I have personally written output functions for this multiple times, as
apparently, have several others. The discussion about PEP3101 didn't
seem to have any detractors, so binary is apparently going to be
supported for output.
Also, as many in the discussion pointed out, it's precisely this
reason (impossible to get right/debug) which is why you might want to
cut and paste a literal from, e.g. a register document, but
(admittedly) the use case for input is not as strong as the case for
output, until you throw the symmetry argument in.
> > But the Python community has its share of minimalists (each with
> > his own idea of the proper subset), so, for example, Mattias
> > Engdegård wrote: "only decimal, hex and binary constants are
> > of general use at all" while Thomas Wouters opined that octal
> > and hexadecimal should remain but binary was only for misguided
> > students doing their homework.
> This strikes me as a rather snide and childish paragraph -- and not just the
> part about me, which you got wrong. What I said was "they're invariably new
> programmers tackling the problem as an exercise, or trying to get at the
> 'pure bits' of an int to perform bitwise operations in an inefficient
The point of the paragraph was to illustrate that there is not 100%
convergence on the required set of supported bases, and I think you
are currently proving that point for me quite handily. :) I wasn't
trying to be snide, but I was trying to condense what you said a bit.

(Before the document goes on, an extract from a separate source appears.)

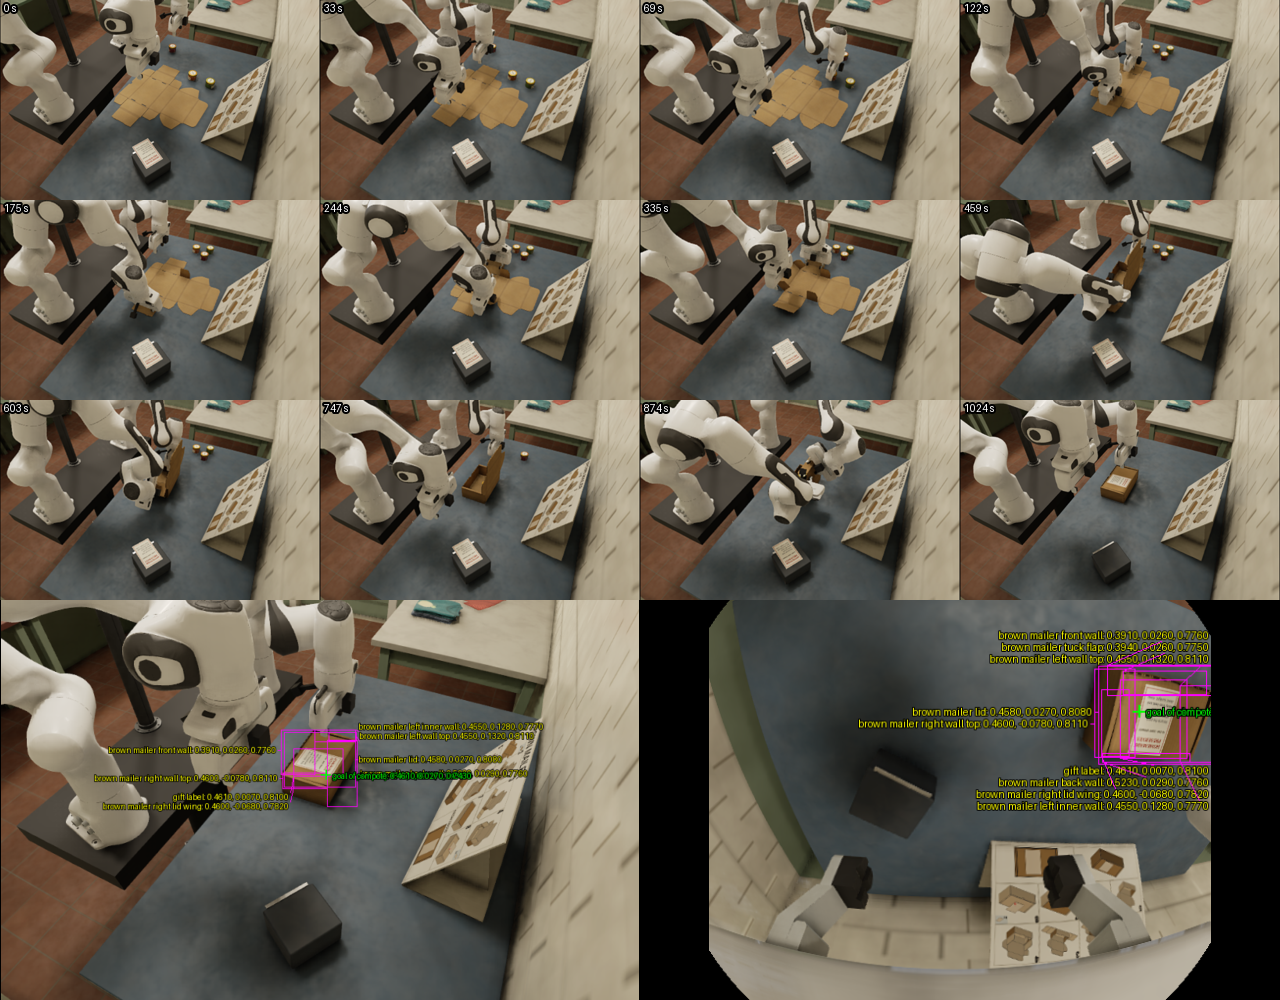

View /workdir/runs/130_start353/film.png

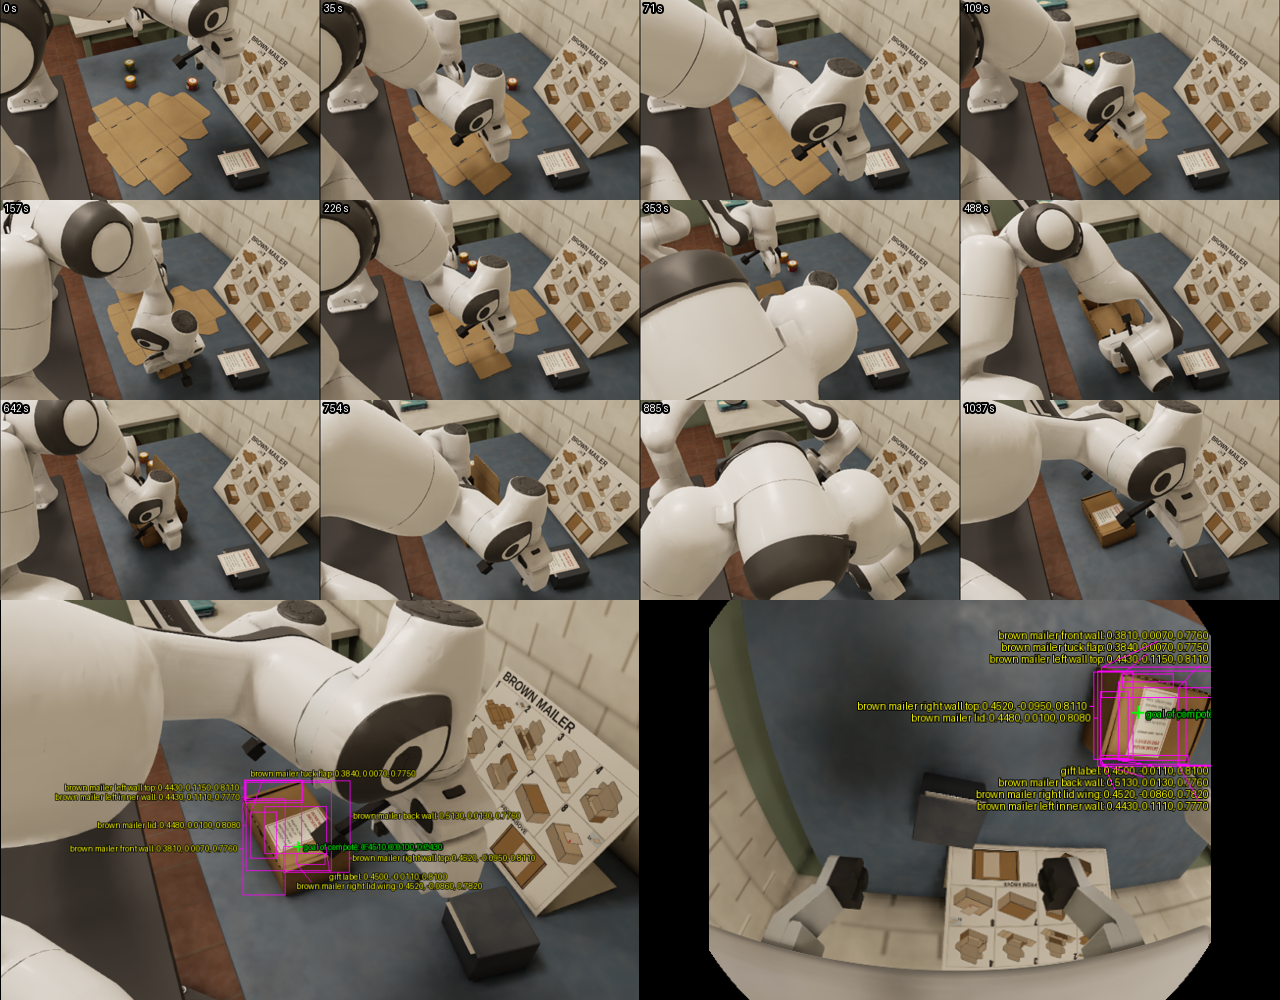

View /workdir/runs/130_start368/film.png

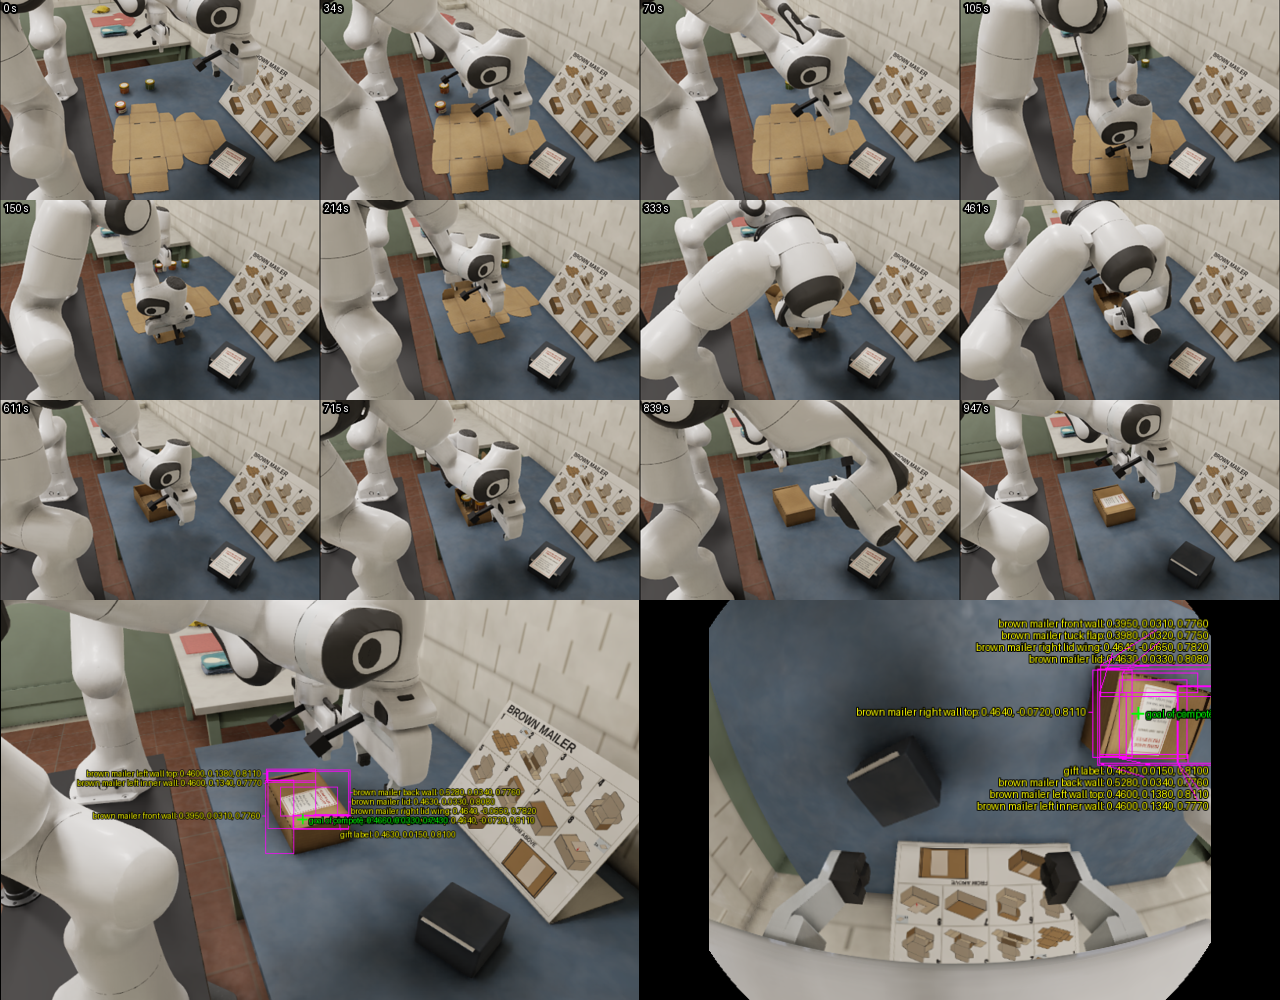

(As you note later, the document is already quite long!) To me, a "new
programmer tackling the problem as an exercise" infers somebody doing
(either mandated or self-inflicted) homework. I can take it out or
> > So, in general, humans communicate "normal" (non-computer)
> > numerical information either via names (AM, PM, January, ...)
> > or via use of decimal notation. Obviously, names are
> > seldom used for large sets of items, so decimal is used for
> > everything else. There are studies which attempt to explain
> > why this is so, typically reaching the expected conclusion
> > that the Arabic numeral system is well-suited to human
> > cognition. _
> I'm not sure why all this matters to the PEP, really. Do we really have to
> justify having decimal, hexadecimal and octal literals? It's _way_ oversized
> if you ask me :)
There was some apparently serious discussion about "Hey, why not just
support ALL the bases?"
I agree that the PEP is quite large, which is why the rationale is at
the end. But the discussion had several passionate people (with valid
points!) arguing things like the number of supported radices and
whether 0123 should be a decimal number, so when Guido said:
Great! Mind writing up writing up a PEP that summarizes the discussion
(a bit)? In particular it should explain (a) why we need octal
literals; (b) why leading-zero is bad; (c) why we don't need general
bases; (d) why 0t is the best choice. Oh, and please add 0b too;
there's no formal proposal for that yet. Thanks!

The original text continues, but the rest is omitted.